This is a good and interesting question that is rooted in everyday experience. Indeed, it appears that sound and light arrive simultaneously when we attend a play in a theater or watch a movie. The reason is that we are very close to the stage or screen and loudspeaker. This may already be different during a concert in a stadium: For somebody in the distant rows the sound of the band and its movement is out of synch. The speed of sounds is approx. 300 m/s (1000 ft/s), while the speed of light is 300,000 km/s (approx.190,000 miles/s). Therefore, the sound arrives about 1/3 of a second after the corresponding movement, i.e. starts to be recognizable. In a theater the time difference is too short to be recognized.

The most striking experience of the different speed of light and sound is during a thunderstorm. Unless the thunderstorm is exactly upon us, a silent lightning is followed by a substantially delayed thunder. Yet both originate the same place and time. In fact, one can estimate the distance of the thunderstorm from the difference by counting .twenty-one, twenty-two, etc.. starting with the lightning. Saying each number takes about one second. The distance of the thunderstorm in miles is the number of seconds counted dived by five. Thus a thunderstorm is a great time to find out without instrumentation that sound is indeed much slower than light.

Dr. Eberhard Moebius
(November 2003)

Sound waves are a result of the compressive disturbance of a continuous medium (air, liquid, solid). The material tries to restore the original state, and the disturbance propagates as a sound wave. The speed of the wave depends on the properties of the medium ("springiness" or elasticity, which tries to restore the original state, and the inertia or mass, which works to continue any motion).

In a gas, the sound speed depends on the ratio of pressure (springiness) to the mass density of the gas.

In a solid or liquid, the elasticity is described by the "bulk modulus" which is tabulated in a number of places.

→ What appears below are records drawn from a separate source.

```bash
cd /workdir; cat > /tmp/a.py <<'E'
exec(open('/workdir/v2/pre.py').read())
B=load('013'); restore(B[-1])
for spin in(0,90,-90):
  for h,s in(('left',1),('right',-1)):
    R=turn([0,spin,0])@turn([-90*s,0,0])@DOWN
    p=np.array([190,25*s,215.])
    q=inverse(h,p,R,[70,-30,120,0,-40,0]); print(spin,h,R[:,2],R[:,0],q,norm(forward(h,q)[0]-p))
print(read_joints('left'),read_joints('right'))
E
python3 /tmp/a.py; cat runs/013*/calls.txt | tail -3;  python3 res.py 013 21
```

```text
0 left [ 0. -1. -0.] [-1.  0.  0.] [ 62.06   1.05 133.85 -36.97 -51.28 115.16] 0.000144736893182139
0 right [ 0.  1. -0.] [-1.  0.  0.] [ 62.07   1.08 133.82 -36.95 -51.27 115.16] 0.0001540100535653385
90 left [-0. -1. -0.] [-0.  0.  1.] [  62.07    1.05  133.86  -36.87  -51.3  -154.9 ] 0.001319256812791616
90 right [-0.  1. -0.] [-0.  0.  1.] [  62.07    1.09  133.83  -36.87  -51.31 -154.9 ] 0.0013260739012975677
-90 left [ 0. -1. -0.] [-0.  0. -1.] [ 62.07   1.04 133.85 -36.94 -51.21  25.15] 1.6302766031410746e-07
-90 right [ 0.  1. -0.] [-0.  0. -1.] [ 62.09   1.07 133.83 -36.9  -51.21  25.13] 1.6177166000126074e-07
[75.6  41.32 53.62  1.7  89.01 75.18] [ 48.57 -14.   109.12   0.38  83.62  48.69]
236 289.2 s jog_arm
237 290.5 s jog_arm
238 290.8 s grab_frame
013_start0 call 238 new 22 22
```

Using a standard formula and the tabulated values, one gets about 1480 meters/sec for sound in water, and for air at 20 degrees C, about 340 meters/sec. This gives your factor of 4. There is no fundamental reason for the factor of 4, it just depends on the properties of the materials. Sound in steel propagates much more rapidly than in water.

The HyperPhysics web site at Georgia State University gives a useful discussion of the various points.

Dr. Randy Jokipii
(April 2004)

The question on the speed of light, or more generally for the speed of a wave, is a very intriguing one. It may indeed seem puzzling to you that the speed of a wave is solely evaluated as the speed along the straight line of its propagation, while the wave appears to follow a wavy motion. When trying to understand this, one has to recognize what is propagating and what is not propagating.

You can try this with a simple experiment: Take a cloth line, tie one end to a door knob (or similar), then keep the other end in your hand, and walk as far as to straighten and tighten the cloth line. Now pull on the line with your other hand to produce a kink and let go of it. You will see that this disturbance of your otherwise straight line will now travel to the other end. If the line is tight enough, the disturbance will be reflected at the doorknob and travel back to you. You have created a wave (or more accurately a transverse wave -- the disturbance swings at a right angle to the direction of its propagation).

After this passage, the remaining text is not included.